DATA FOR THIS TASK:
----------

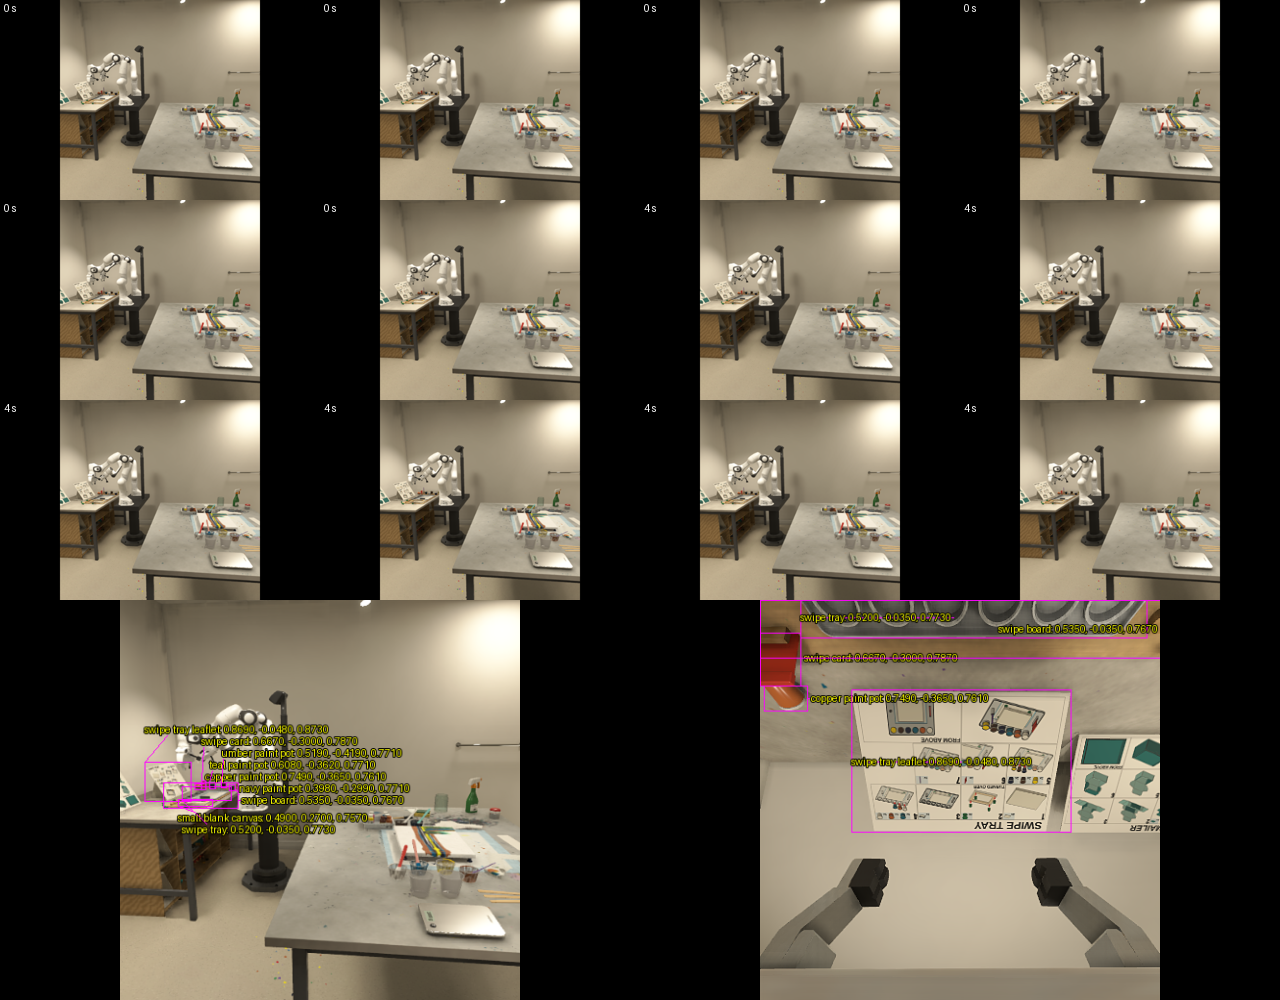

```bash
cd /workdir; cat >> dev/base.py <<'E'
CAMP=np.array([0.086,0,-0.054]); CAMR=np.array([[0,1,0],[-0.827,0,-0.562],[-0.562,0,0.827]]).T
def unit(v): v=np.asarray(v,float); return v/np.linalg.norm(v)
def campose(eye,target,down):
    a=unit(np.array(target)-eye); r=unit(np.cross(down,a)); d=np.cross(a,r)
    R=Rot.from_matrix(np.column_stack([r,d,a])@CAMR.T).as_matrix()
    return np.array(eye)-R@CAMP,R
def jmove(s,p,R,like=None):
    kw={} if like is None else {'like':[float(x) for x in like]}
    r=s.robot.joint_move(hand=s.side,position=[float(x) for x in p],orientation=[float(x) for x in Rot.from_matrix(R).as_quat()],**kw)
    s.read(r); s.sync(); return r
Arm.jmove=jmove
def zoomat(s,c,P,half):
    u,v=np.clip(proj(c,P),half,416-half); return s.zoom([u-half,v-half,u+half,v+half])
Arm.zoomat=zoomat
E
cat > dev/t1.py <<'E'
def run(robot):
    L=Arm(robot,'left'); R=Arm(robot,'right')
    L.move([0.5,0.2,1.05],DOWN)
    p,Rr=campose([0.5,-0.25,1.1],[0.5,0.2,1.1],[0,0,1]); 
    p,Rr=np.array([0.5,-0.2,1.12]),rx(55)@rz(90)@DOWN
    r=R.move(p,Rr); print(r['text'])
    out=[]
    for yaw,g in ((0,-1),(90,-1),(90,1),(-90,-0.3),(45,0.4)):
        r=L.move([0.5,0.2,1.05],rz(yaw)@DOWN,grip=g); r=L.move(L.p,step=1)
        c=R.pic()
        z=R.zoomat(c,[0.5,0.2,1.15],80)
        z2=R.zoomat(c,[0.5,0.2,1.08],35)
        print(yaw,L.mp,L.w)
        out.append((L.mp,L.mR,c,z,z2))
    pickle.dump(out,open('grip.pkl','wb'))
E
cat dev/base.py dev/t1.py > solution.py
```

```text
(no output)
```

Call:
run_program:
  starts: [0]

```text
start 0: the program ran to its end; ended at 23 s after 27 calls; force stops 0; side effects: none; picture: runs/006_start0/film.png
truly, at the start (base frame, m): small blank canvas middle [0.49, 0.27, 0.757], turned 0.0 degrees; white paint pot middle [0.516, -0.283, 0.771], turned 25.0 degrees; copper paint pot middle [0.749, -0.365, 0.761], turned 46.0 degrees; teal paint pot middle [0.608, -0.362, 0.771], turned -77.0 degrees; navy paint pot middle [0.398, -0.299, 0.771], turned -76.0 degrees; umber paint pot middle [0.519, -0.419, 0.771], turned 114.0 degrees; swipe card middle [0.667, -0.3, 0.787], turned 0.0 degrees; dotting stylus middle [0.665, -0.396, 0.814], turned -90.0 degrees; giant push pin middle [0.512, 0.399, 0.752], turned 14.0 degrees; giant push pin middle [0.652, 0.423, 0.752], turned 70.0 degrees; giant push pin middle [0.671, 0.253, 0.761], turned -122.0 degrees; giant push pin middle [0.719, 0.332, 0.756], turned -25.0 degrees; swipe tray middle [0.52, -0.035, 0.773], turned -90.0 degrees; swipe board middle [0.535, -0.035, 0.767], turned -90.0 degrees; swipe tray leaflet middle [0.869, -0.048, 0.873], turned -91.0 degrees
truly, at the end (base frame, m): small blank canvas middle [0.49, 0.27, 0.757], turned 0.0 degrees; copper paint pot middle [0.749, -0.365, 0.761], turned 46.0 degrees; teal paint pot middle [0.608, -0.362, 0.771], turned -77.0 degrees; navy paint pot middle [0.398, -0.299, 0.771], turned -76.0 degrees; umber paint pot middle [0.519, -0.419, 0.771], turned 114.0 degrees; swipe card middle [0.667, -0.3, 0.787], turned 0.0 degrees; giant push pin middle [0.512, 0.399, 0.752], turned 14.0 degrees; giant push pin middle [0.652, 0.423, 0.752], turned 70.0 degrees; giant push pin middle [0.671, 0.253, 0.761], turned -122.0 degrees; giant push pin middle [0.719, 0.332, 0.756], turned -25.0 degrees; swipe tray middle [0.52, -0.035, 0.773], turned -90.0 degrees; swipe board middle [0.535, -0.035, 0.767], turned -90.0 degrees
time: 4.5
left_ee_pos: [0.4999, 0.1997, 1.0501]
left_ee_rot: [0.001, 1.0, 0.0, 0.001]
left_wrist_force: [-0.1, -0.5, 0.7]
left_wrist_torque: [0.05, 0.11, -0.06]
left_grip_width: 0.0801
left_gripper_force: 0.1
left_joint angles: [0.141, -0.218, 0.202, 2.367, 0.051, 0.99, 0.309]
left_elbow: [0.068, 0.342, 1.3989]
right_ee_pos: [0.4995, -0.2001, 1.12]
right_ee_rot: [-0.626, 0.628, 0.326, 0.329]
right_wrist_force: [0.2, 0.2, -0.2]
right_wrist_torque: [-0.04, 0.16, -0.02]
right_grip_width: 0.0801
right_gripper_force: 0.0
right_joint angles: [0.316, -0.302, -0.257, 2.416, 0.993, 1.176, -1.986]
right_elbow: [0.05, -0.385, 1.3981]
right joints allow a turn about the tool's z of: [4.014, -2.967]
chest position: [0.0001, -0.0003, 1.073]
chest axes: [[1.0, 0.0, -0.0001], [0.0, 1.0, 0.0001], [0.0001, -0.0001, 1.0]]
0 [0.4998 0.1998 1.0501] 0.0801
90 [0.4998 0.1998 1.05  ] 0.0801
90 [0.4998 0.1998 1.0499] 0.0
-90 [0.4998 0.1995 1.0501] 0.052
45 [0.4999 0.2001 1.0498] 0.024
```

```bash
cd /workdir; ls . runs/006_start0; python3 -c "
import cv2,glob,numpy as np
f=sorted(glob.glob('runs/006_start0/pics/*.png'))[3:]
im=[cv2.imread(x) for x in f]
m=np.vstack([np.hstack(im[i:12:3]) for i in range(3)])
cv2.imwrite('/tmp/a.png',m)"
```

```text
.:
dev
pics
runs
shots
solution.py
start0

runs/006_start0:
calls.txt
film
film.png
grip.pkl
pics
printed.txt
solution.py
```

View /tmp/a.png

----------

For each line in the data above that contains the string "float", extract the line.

def unit(v): v=np.asarray(v,float); return v/np.linalg.norm(v)
    kw={} if like is None else {'like':[float(x) for x in like]}
    r=s.robot.joint_move(hand=s.side,position=[float(x) for x in p],orientation=[float(x) for x in Rot.from_matrix(R).as_quat()],**kw)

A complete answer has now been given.